Yelp, TinyCo Settle with FTCCompanies Obtained Children's Info Through Mobile Apps
The Federal Trade Commission has reached settlements with online review site Yelp and mobile app developer TinyCo on charges that they improperly collected children's information in violation of the Children's Online Privacy Protection Act.
Under the settlements, Yelp will pay a $450,000 civil penalty, and TinyCo will pay $300,000, the FTC says.
Also, both companies must delete information they collected from consumers who stated they were 13 years of age or younger at the time they registered.

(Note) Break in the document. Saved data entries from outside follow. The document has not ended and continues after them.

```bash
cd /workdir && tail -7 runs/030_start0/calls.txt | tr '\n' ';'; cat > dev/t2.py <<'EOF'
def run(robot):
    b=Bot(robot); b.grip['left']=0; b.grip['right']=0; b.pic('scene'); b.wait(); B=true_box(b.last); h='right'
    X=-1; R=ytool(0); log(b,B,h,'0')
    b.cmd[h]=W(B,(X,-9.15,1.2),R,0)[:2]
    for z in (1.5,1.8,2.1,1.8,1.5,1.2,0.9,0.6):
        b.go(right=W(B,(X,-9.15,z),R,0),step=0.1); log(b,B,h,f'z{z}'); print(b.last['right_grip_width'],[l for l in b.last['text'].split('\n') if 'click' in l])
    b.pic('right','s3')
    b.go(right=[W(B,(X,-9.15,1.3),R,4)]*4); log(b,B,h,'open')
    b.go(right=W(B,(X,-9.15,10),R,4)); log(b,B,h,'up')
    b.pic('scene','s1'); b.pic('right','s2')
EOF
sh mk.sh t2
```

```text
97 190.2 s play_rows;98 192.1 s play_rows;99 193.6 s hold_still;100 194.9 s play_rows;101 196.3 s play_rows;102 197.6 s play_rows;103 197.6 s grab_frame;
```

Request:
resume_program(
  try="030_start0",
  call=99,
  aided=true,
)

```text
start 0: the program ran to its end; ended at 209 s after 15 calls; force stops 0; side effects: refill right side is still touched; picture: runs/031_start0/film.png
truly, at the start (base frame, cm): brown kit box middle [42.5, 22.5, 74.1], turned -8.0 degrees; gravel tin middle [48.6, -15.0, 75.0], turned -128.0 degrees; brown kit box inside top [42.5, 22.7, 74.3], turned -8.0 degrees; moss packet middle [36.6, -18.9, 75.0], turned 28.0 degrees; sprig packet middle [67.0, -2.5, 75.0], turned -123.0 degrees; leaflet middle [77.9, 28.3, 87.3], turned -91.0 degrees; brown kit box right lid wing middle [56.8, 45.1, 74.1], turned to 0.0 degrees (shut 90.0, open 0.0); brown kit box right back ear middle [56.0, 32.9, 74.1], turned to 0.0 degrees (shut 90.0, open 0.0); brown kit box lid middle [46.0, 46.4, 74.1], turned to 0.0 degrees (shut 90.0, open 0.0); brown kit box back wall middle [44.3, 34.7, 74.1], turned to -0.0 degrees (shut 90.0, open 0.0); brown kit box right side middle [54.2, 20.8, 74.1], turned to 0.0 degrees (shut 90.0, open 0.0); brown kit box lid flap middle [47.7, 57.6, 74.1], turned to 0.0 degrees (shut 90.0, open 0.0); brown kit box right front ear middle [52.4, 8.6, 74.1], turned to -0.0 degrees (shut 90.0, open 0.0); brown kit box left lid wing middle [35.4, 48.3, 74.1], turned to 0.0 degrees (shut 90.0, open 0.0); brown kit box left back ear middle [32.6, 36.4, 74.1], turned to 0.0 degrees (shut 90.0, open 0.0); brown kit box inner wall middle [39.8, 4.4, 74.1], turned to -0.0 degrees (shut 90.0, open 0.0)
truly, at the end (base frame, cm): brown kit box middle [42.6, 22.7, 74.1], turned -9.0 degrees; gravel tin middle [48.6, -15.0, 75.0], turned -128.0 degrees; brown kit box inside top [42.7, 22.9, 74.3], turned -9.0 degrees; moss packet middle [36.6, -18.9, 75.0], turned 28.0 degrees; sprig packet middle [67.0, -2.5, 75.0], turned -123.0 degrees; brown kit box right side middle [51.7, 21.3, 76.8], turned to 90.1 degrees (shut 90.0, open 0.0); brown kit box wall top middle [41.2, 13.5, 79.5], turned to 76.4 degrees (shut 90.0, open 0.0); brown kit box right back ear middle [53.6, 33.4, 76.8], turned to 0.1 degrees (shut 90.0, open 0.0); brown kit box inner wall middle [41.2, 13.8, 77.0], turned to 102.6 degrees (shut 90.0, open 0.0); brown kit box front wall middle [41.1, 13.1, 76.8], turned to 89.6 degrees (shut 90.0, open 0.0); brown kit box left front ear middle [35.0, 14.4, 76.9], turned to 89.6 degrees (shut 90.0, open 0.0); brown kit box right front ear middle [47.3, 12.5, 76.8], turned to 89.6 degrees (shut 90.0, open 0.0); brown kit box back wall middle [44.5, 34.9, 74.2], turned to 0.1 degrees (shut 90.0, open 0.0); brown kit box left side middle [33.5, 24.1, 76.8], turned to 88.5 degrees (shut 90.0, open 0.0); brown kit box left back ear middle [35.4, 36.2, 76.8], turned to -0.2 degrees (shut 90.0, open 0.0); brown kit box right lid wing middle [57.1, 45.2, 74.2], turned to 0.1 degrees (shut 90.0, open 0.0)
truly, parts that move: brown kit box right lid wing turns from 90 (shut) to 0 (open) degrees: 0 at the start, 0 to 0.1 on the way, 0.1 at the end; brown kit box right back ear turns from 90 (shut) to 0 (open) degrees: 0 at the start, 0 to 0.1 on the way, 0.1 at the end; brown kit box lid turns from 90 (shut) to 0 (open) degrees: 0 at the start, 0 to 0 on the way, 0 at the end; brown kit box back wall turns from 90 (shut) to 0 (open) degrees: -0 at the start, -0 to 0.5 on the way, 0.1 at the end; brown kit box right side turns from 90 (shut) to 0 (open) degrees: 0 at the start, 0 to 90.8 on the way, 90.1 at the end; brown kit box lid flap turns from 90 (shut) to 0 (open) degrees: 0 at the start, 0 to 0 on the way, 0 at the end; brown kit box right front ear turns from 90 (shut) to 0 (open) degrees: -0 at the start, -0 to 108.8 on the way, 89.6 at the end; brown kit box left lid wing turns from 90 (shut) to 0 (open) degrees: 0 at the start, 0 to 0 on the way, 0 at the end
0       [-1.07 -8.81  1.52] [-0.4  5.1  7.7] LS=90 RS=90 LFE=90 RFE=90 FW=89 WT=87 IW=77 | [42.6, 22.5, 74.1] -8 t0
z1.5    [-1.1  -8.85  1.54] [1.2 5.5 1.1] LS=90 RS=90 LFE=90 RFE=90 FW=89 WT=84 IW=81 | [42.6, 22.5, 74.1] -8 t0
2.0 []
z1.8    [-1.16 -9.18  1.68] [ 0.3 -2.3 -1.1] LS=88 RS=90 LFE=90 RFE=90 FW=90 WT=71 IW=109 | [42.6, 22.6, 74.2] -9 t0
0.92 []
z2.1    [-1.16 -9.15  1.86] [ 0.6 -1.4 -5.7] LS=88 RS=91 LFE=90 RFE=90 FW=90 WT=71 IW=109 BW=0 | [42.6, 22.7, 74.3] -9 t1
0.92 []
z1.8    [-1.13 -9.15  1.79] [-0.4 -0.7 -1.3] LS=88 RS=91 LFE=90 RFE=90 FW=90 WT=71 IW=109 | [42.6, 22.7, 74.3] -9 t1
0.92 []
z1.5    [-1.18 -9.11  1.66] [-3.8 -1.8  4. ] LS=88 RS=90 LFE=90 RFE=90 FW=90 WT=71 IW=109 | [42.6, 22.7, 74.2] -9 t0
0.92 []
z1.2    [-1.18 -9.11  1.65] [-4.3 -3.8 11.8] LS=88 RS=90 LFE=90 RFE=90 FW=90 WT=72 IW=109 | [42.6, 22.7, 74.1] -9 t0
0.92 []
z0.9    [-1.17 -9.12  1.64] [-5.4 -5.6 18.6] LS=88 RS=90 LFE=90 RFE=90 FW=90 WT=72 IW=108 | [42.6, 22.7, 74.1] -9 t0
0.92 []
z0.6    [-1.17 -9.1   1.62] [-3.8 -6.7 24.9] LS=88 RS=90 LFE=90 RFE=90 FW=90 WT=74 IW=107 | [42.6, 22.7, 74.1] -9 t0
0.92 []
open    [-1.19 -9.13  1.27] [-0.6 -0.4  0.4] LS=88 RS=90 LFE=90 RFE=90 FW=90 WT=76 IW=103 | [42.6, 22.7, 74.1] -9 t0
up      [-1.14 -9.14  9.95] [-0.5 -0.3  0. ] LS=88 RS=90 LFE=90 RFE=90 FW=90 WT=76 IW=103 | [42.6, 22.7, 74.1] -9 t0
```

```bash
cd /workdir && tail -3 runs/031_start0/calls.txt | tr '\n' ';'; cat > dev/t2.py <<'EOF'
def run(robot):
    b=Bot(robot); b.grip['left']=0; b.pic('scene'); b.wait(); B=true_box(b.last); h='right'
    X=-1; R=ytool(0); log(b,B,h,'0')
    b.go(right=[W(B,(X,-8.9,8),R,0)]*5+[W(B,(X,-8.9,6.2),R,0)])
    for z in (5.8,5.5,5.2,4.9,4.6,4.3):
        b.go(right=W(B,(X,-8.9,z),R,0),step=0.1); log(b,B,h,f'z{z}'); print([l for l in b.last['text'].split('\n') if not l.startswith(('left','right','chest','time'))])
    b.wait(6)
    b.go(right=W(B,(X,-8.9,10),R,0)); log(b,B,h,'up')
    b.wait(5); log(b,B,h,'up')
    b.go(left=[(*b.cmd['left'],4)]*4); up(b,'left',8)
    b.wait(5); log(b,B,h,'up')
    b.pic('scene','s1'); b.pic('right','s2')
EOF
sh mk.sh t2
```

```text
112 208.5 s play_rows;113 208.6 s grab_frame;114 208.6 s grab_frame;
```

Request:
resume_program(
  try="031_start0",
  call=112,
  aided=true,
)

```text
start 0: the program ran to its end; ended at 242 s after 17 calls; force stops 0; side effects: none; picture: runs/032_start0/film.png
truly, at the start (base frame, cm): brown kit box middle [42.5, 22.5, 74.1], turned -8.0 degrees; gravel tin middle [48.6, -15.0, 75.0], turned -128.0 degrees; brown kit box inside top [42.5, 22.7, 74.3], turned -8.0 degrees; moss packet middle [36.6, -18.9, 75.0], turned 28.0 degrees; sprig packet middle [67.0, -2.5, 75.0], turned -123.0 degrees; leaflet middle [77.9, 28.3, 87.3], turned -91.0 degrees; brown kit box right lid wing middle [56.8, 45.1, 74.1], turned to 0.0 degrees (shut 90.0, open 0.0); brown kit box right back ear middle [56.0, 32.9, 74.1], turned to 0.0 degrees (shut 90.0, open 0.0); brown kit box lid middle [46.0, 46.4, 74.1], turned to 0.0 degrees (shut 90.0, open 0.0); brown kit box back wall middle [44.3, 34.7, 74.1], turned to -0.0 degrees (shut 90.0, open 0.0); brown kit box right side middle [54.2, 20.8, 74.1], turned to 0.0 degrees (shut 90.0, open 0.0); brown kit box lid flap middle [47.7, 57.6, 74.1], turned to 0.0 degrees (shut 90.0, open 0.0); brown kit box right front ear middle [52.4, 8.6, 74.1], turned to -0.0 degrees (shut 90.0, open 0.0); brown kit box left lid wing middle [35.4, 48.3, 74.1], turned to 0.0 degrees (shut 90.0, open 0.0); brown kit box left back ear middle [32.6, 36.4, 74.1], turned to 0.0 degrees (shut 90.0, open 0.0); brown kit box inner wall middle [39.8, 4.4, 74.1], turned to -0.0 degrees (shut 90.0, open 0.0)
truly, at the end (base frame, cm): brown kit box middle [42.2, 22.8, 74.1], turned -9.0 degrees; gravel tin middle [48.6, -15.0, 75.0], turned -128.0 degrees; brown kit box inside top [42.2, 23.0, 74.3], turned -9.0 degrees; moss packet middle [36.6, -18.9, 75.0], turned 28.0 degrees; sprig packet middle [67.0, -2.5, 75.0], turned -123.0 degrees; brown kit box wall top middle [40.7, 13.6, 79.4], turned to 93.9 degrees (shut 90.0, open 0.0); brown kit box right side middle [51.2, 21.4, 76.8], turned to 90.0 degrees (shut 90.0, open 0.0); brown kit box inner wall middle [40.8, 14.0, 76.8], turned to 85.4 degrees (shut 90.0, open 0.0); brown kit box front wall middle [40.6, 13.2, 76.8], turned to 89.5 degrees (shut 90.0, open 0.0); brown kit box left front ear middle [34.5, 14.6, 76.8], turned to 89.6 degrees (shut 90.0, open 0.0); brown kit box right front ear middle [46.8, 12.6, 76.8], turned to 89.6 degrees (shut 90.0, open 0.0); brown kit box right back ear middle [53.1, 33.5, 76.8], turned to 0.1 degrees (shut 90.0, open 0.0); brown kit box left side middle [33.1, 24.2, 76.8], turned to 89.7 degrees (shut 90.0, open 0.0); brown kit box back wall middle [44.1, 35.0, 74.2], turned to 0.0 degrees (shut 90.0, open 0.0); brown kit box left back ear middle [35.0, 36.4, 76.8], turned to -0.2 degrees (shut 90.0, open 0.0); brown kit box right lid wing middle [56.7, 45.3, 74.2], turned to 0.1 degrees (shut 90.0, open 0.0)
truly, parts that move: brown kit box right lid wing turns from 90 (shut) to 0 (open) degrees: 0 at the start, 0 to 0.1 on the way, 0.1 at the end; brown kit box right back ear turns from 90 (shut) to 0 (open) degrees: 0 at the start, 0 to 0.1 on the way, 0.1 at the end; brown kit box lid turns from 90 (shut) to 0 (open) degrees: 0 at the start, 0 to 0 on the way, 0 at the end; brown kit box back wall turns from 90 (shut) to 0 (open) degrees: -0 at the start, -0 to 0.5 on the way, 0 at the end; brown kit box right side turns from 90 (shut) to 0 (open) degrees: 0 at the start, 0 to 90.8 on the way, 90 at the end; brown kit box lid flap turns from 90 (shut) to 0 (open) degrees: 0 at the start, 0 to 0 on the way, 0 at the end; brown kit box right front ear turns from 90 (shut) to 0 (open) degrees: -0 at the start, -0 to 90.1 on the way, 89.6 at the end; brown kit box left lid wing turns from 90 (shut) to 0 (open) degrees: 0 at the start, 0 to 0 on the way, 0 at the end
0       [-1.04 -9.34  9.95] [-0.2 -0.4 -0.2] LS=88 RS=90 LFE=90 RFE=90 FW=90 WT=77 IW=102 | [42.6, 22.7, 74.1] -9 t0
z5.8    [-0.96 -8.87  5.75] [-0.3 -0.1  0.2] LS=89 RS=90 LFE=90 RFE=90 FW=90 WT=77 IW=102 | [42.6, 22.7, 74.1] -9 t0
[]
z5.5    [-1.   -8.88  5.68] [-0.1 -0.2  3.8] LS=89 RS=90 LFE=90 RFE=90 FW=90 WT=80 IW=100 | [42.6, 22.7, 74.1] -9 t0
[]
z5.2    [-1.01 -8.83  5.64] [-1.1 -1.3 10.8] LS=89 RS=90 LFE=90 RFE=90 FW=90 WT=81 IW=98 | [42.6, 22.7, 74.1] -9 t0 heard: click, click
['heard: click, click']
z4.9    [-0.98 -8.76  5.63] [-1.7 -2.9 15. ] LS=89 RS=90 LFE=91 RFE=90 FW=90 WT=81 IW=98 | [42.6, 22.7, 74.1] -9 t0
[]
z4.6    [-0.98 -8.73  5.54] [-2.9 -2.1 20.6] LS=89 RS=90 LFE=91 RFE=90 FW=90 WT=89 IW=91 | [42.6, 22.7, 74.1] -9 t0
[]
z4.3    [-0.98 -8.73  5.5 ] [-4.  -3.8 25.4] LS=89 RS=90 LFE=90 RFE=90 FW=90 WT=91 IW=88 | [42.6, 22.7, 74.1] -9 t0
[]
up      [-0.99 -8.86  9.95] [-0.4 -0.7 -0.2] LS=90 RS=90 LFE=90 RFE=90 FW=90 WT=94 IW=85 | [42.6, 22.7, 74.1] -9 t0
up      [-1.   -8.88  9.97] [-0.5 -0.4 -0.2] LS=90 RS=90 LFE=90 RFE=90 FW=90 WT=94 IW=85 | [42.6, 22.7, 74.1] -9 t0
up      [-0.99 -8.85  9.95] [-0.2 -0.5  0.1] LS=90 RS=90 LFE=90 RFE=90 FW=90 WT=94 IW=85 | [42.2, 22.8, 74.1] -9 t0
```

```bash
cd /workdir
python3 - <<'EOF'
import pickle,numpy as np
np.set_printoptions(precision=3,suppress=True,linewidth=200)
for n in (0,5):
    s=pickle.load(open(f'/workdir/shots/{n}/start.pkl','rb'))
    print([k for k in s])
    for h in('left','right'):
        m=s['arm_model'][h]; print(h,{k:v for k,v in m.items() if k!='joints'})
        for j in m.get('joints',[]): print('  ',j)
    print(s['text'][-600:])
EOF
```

Plus, the companies must submit a report in one year outlining their COPPA compliance programs.
"As people - especially children - move more of their lives onto mobile devices, it's important that they have the same consumer protections when they're using an app that they have when they're on a website," says Jessica Rich, director of the FTC's Bureau of Consumer Protection. "Companies should take steps as they build and test their apps to make sure that children's information won't be collected without a parent's consent."
From 2009 to 2013, Yelp allegedly collected personal information from children without first notifying parents and obtaining their consent, as required under COPPA, the FTC says. When consumers registered for Yelp through the app on their mobile device, according to the complaint, they were asked to provide their date of birth during the registration process.
According to the FTC's complaint, several thousand registrants provided a date of birth showing they were younger than 13 years old, and Yelp collected information from them, including name, e-mail address, location and any information that they posted on Yelp.
The FTC alleges that many of the apps TinyCo developed, which were downloaded more than 34 million times across the major mobile app stores, targeted children. The complaint alleges that the apps, through their use of themes appealing to children, brightly colored animated characters and simple language, were directed at children younger than age 13 and thus made them subject to the COPPA Rule.
Many of TinyCo's apps included an optional feature that collected e-mail addresses from users, including children younger than 13. The FTC's complaint alleges that the company failed to follow the steps required under the rule related to the collection of children's personal information.